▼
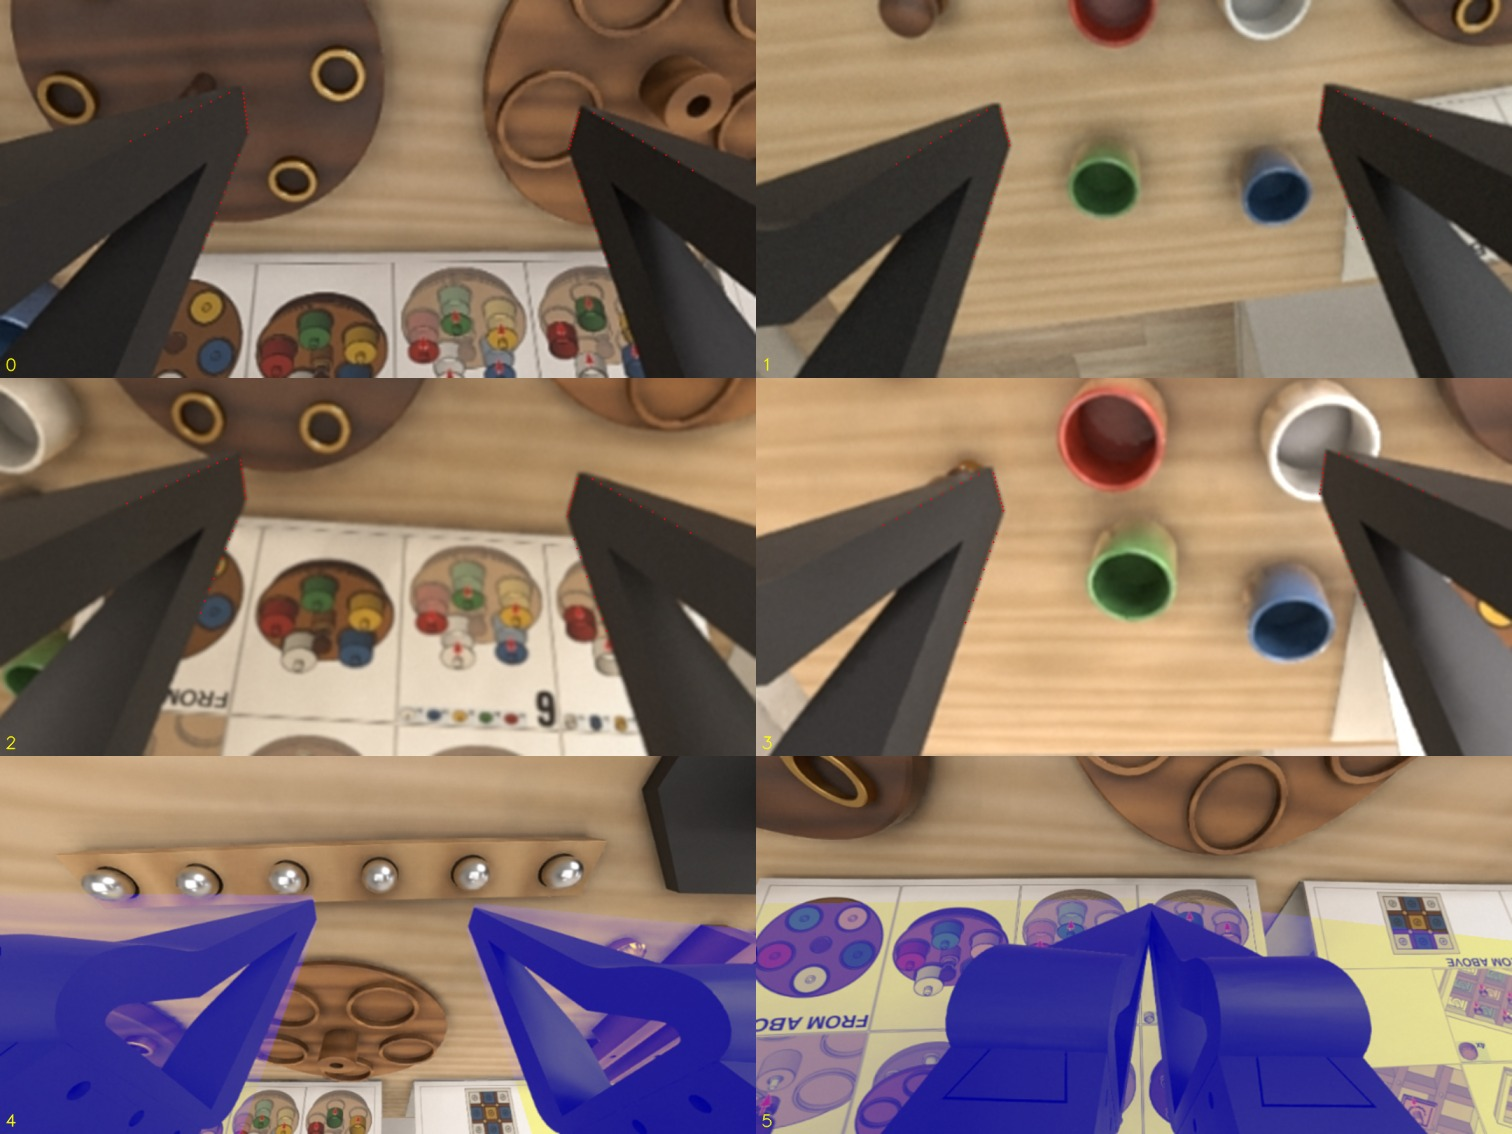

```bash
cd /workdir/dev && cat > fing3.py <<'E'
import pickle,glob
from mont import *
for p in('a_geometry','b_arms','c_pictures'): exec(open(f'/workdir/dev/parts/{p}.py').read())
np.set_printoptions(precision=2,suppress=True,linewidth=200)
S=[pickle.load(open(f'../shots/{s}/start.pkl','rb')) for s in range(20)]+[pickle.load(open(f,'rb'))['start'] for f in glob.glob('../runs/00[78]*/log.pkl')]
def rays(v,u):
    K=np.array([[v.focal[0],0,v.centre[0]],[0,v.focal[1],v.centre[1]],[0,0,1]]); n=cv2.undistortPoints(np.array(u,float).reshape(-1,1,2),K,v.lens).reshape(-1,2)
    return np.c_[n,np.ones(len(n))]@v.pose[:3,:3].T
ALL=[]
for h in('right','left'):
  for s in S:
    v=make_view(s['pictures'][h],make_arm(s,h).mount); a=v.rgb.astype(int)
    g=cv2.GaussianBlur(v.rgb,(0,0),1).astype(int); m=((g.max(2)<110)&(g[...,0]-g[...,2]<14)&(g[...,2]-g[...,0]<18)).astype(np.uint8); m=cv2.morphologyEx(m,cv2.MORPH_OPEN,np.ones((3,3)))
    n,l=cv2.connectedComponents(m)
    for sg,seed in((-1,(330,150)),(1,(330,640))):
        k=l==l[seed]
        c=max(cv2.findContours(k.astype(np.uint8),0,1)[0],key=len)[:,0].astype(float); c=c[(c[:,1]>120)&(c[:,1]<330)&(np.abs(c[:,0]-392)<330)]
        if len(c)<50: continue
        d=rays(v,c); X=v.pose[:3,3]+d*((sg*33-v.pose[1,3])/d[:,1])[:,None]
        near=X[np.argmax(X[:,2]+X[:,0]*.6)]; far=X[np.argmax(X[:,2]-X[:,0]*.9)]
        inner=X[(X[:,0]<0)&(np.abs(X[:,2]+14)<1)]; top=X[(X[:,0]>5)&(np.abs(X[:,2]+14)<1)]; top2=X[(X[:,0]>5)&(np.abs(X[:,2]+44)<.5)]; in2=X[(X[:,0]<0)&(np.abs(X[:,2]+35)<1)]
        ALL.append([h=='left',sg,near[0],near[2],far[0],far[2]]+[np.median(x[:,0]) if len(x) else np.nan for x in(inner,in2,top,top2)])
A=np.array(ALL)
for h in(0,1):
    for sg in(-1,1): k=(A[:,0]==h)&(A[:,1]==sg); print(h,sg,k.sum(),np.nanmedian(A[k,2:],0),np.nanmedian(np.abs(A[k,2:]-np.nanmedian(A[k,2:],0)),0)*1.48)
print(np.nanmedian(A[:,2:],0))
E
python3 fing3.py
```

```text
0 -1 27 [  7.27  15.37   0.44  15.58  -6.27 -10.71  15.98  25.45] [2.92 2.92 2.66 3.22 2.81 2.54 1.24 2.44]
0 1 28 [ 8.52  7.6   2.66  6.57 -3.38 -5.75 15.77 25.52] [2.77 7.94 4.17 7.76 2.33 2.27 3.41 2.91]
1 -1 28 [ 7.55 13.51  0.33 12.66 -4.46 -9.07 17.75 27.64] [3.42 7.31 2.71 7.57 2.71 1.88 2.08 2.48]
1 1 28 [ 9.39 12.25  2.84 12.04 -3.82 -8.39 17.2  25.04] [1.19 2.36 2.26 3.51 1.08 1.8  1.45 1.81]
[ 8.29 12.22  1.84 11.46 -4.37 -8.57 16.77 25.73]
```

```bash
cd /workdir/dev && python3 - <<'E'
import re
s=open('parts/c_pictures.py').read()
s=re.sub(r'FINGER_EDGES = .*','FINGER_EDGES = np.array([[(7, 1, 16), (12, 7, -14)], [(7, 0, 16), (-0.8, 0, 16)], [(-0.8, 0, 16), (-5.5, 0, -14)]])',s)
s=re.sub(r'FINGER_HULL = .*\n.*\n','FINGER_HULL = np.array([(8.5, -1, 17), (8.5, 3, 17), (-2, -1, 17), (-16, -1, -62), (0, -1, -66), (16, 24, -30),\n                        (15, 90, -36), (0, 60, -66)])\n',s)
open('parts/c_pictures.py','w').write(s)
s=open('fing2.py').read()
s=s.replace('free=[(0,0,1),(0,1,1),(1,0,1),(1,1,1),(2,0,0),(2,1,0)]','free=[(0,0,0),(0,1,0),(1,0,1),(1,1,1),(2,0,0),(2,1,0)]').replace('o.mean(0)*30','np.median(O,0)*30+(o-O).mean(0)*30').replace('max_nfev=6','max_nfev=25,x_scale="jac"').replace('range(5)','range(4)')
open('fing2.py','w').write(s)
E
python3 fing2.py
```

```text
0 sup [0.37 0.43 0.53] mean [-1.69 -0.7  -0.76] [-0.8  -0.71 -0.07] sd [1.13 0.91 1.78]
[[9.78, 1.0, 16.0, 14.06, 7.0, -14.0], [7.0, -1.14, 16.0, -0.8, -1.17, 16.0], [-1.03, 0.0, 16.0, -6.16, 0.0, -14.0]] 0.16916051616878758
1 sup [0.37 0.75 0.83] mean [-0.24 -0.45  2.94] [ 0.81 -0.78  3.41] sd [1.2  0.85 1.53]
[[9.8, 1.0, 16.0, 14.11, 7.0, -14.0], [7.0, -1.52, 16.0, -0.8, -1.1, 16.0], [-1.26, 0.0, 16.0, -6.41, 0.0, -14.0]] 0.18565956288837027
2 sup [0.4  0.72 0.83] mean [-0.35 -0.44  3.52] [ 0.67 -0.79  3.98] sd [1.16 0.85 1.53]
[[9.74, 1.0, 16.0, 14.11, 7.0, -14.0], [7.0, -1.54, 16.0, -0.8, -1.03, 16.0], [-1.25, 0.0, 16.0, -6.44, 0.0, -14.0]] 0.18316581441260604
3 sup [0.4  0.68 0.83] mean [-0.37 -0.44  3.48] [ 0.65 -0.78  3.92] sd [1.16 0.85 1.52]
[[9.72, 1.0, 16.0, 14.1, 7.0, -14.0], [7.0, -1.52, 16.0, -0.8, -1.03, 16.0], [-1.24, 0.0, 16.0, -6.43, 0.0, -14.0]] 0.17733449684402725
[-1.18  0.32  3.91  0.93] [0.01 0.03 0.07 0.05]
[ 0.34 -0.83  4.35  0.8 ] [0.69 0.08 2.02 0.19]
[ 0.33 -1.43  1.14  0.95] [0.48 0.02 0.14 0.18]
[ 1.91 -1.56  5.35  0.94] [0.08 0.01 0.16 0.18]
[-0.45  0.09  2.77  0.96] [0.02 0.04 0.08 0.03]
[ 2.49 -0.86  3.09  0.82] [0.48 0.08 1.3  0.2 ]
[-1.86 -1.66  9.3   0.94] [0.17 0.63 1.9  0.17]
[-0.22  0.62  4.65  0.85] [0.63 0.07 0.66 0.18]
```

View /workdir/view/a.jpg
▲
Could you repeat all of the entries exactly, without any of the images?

```bash
cd /workdir/dev && cat > fing3.py <<'E'
import pickle,glob
from mont import *
for p in('a_geometry','b_arms','c_pictures'): exec(open(f'/workdir/dev/parts/{p}.py').read())
np.set_printoptions(precision=2,suppress=True,linewidth=200)
S=[pickle.load(open(f'../shots/{s}/start.pkl','rb')) for s in range(20)]+[pickle.load(open(f,'rb'))['start'] for f in glob.glob('../runs/00[78]*/log.pkl')]
def rays(v,u):
    K=np.array([[v.focal[0],0,v.centre[0]],[0,v.focal[1],v.centre[1]],[0,0,1]]); n=cv2.undistortPoints(np.array(u,float).reshape(-1,1,2),K,v.lens).reshape(-1,2)
    return np.c_[n,np.ones(len(n))]@v.pose[:3,:3].T
ALL=[]
for h in('right','left'):
  for s in S:
    v=make_view(s['pictures'][h],make_arm(s,h).mount); a=v.rgb.astype(int)
    g=cv2.GaussianBlur(v.rgb,(0,0),1).astype(int); m=((g.max(2)<110)&(g[...,0]-g[...,2]<14)&(g[...,2]-g[...,0]<18)).astype(np.uint8); m=cv2.morphologyEx(m,cv2.MORPH_OPEN,np.ones((3,3)))
    n,l=cv2.connectedComponents(m)
    for sg,seed in((-1,(330,150)),(1,(330,640))):
        k=l==l[seed]
        c=max(cv2.findContours(k.astype(np.uint8),0,1)[0],key=len)[:,0].astype(float); c=c[(c[:,1]>120)&(c[:,1]<330)&(np.abs(c[:,0]-392)<330)]
        if len(c)<50: continue
        d=rays(v,c); X=v.pose[:3,3]+d*((sg*33-v.pose[1,3])/d[:,1])[:,None]
        near=X[np.argmax(X[:,2]+X[:,0]*.6)]; far=X[np.argmax(X[:,2]-X[:,0]*.9)]
        inner=X[(X[:,0]<0)&(np.abs(X[:,2]+14)<1)]; top=X[(X[:,0]>5)&(np.abs(X[:,2]+14)<1)]; top2=X[(X[:,0]>5)&(np.abs(X[:,2]+44)<.5)]; in2=X[(X[:,0]<0)&(np.abs(X[:,2]+35)<1)]
        ALL.append([h=='left',sg,near[0],near[2],far[0],far[2]]+[np.median(x[:,0]) if len(x) else np.nan for x in(inner,in2,top,top2)])
A=np.array(ALL)
for h in(0,1):
    for sg in(-1,1): k=(A[:,0]==h)&(A[:,1]==sg); print(h,sg,k.sum(),np.nanmedian(A[k,2:],0),np.nanmedian(np.abs(A[k,2:]-np.nanmedian(A[k,2:],0)),0)*1.48)
print(np.nanmedian(A[:,2:],0))
E
python3 fing3.py
```

```text
0 -1 27 [  7.27  15.37   0.44  15.58  -6.27 -10.71  15.98  25.45] [2.92 2.92 2.66 3.22 2.81 2.54 1.24 2.44]
0 1 28 [ 8.52  7.6   2.66  6.57 -3.38 -5.75 15.77 25.52] [2.77 7.94 4.17 7.76 2.33 2.27 3.41 2.91]
1 -1 28 [ 7.55 13.51  0.33 12.66 -4.46 -9.07 17.75 27.64] [3.42 7.31 2.71 7.57 2.71 1.88 2.08 2.48]
1 1 28 [ 9.39 12.25  2.84 12.04 -3.82 -8.39 17.2  25.04] [1.19 2.36 2.26 3.51 1.08 1.8  1.45 1.81]
[ 8.29 12.22  1.84 11.46 -4.37 -8.57 16.77 25.73]
```

```bash
cd /workdir/dev && python3 - <<'E'
import re
s=open('parts/c_pictures.py').read()
s=re.sub(r'FINGER_EDGES = .*','FINGER_EDGES = np.array([[(7, 1, 16), (12, 7, -14)], [(7, 0, 16), (-0.8, 0, 16)], [(-0.8, 0, 16), (-5.5, 0, -14)]])',s)
s=re.sub(r'FINGER_HULL = .*\n.*\n','FINGER_HULL = np.array([(8.5, -1, 17), (8.5, 3, 17), (-2, -1, 17), (-16, -1, -62), (0, -1, -66), (16, 24, -30),\n                        (15, 90, -36), (0, 60, -66)])\n',s)
open('parts/c_pictures.py','w').write(s)
s=open('fing2.py').read()
s=s.replace('free=[(0,0,1),(0,1,1),(1,0,1),(1,1,1),(2,0,0),(2,1,0)]','free=[(0,0,0),(0,1,0),(1,0,1),(1,1,1),(2,0,0),(2,1,0)]').replace('o.mean(0)*30','np.median(O,0)*30+(o-O).mean(0)*30').replace('max_nfev=6','max_nfev=25,x_scale="jac"').replace('range(5)','range(4)')
open('fing2.py','w').write(s)
E
python3 fing2.py
```

```text
0 sup [0.37 0.43 0.53] mean [-1.69 -0.7  -0.76] [-0.8  -0.71 -0.07] sd [1.13 0.91 1.78]
[[9.78, 1.0, 16.0, 14.06, 7.0, -14.0], [7.0, -1.14, 16.0, -0.8, -1.17, 16.0], [-1.03, 0.0, 16.0, -6.16, 0.0, -14.0]] 0.16916051616878758
1 sup [0.37 0.75 0.83] mean [-0.24 -0.45  2.94] [ 0.81 -0.78  3.41] sd [1.2  0.85 1.53]
[[9.8, 1.0, 16.0, 14.11, 7.0, -14.0], [7.0, -1.52, 16.0, -0.8, -1.1, 16.0], [-1.26, 0.0, 16.0, -6.41, 0.0, -14.0]] 0.18565956288837027
2 sup [0.4  0.72 0.83] mean [-0.35 -0.44  3.52] [ 0.67 -0.79  3.98] sd [1.16 0.85 1.53]
[[9.74, 1.0, 16.0, 14.11, 7.0, -14.0], [7.0, -1.54, 16.0, -0.8, -1.03, 16.0], [-1.25, 0.0, 16.0, -6.44, 0.0, -14.0]] 0.18316581441260604
3 sup [0.4  0.68 0.83] mean [-0.37 -0.44  3.48] [ 0.65 -0.78  3.92] sd [1.16 0.85 1.52]
[[9.72, 1.0, 16.0, 14.1, 7.0, -14.0], [7.0, -1.52, 16.0, -0.8, -1.03, 16.0], [-1.24, 0.0, 16.0, -6.43, 0.0, -14.0]] 0.17733449684402725
[-1.18  0.32  3.91  0.93] [0.01 0.03 0.07 0.05]
[ 0.34 -0.83  4.35  0.8 ] [0.69 0.08 2.02 0.19]
[ 0.33 -1.43  1.14  0.95] [0.48 0.02 0.14 0.18]
[ 1.91 -1.56  5.35  0.94] [0.08 0.01 0.16 0.18]
[-0.45  0.09  2.77  0.96] [0.02 0.04 0.08 0.03]
[ 2.49 -0.86  3.09  0.82] [0.48 0.08 1.3  0.2 ]
[-1.86 -1.66  9.3   0.94] [0.17 0.63 1.9  0.17]
[-0.22  0.62  4.65  0.85] [0.63 0.07 0.66 0.18]
```

View /workdir/view/a.jpg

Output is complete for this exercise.